I’m so sorry for the late response. I’ve been sitting on your email for months and have started to respond multiple times but I always got stuck.

Stuck because I’m not qualified to help.

Stuck because I don’t know how to help.

Stuck because I get it.

I 100 percent understand every word you wrote and felt the same. exact. way. for many years.

Every time you stated you “don’t have the willpower” I cringed. I had the same thoughts and said the same thing.

I know there are 2 sides to this coin. Many folks believe that weight loss comes down to exactly that, willpower. Others think there are other variables in play that have nothing to do with willpower. (The link above is from a weekly series I used to run called The Question of the Week — There’s quite a few insightful comments. Click here to check it out)

I fall somewhere in the middle because I don’t believe weight loss (or gain for that matter) is a one-size-fit-all problem. Plus, we all approach it all from completely different angles and have different priorities — health, aesthetics, fitness, happiness.

In my experience it did take willpower to make positive changes in my life. Honestly, sometimes it didn’t feel like much work. There were (and are) days, weeks, even months when making the healthier choices felt effortless, easy even. Other times, however, I feel almost possessed, like I’m on autopilot in a bad way. My logical brain wouldn’t want to eat something or order “that” but I’d do it anyway. Then I’d feel like an observer of my own behavior. I could see it happening but felt like I couldn’t stop.

All I can offer is assurance you are not alone and a few pieces of advice from someone who broke herself out of the cycle.

You can’t hate yourself thin. I know some people don’t get the “self-acceptance” thing, but once I figured out I had to live now and not after I lost weight, things really started to change. This concept is what I tried so hard to capture in this post.

Get to the bottom of your core hurt eating.  I found an article that was a game changer for me and blogged about it in this post — it’s called My Core Hurt Eating – A MUST Read for those that Overeat. Eye opening.

Do what you can when you can! I can see the eye rolls now but this isn’t just a pitch for our book! I swear! One of the things that really helped me get over the feelings of failure and shame was acknowledging and celebrating every little positive change I made. I set tiny goals and then patted myself on the back for reaching them. And when I say tiny I mean something as simple as eating breakfast or keeping my food journal for a day.

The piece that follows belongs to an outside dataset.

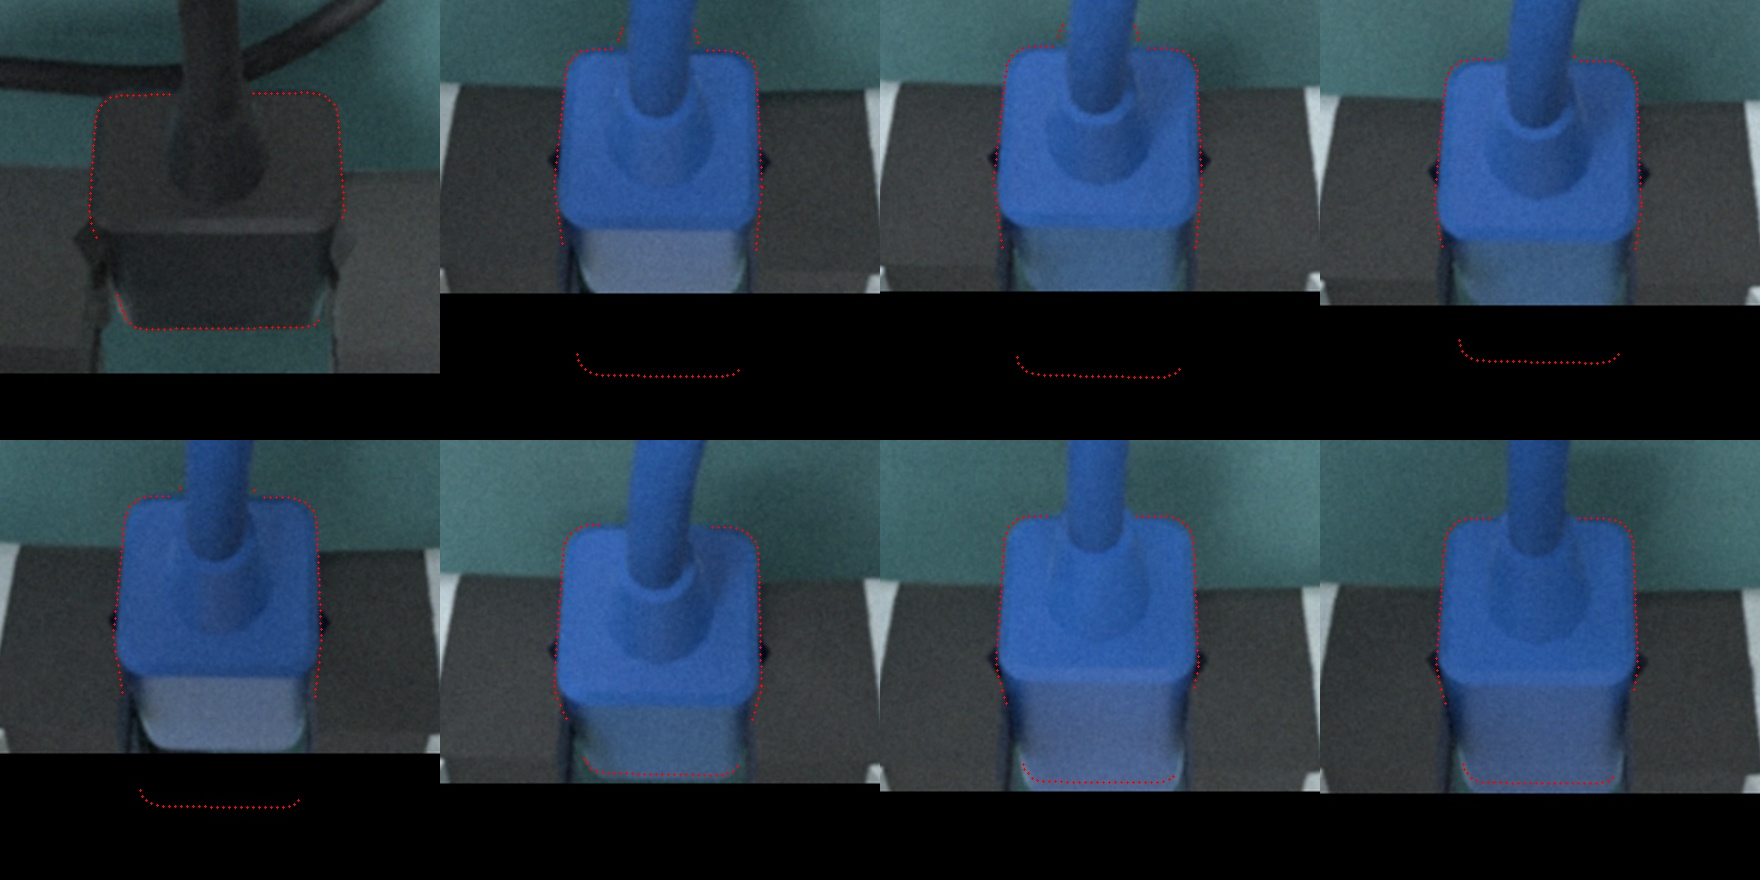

Think about it. If you constantly tell yourself you are a failure and you should be ashamed and feel guilty then you are continually dragging yourself down deeper and deeper. On the flip side, if you constantly celebrate small achievements and focus on positive changes then you start to pick yourself up. You start to build confidence. You start to feel motivated.

Jennifer, I wish I could help more. I really do. I’m glad you wrote and I hope my experience helps you in some way.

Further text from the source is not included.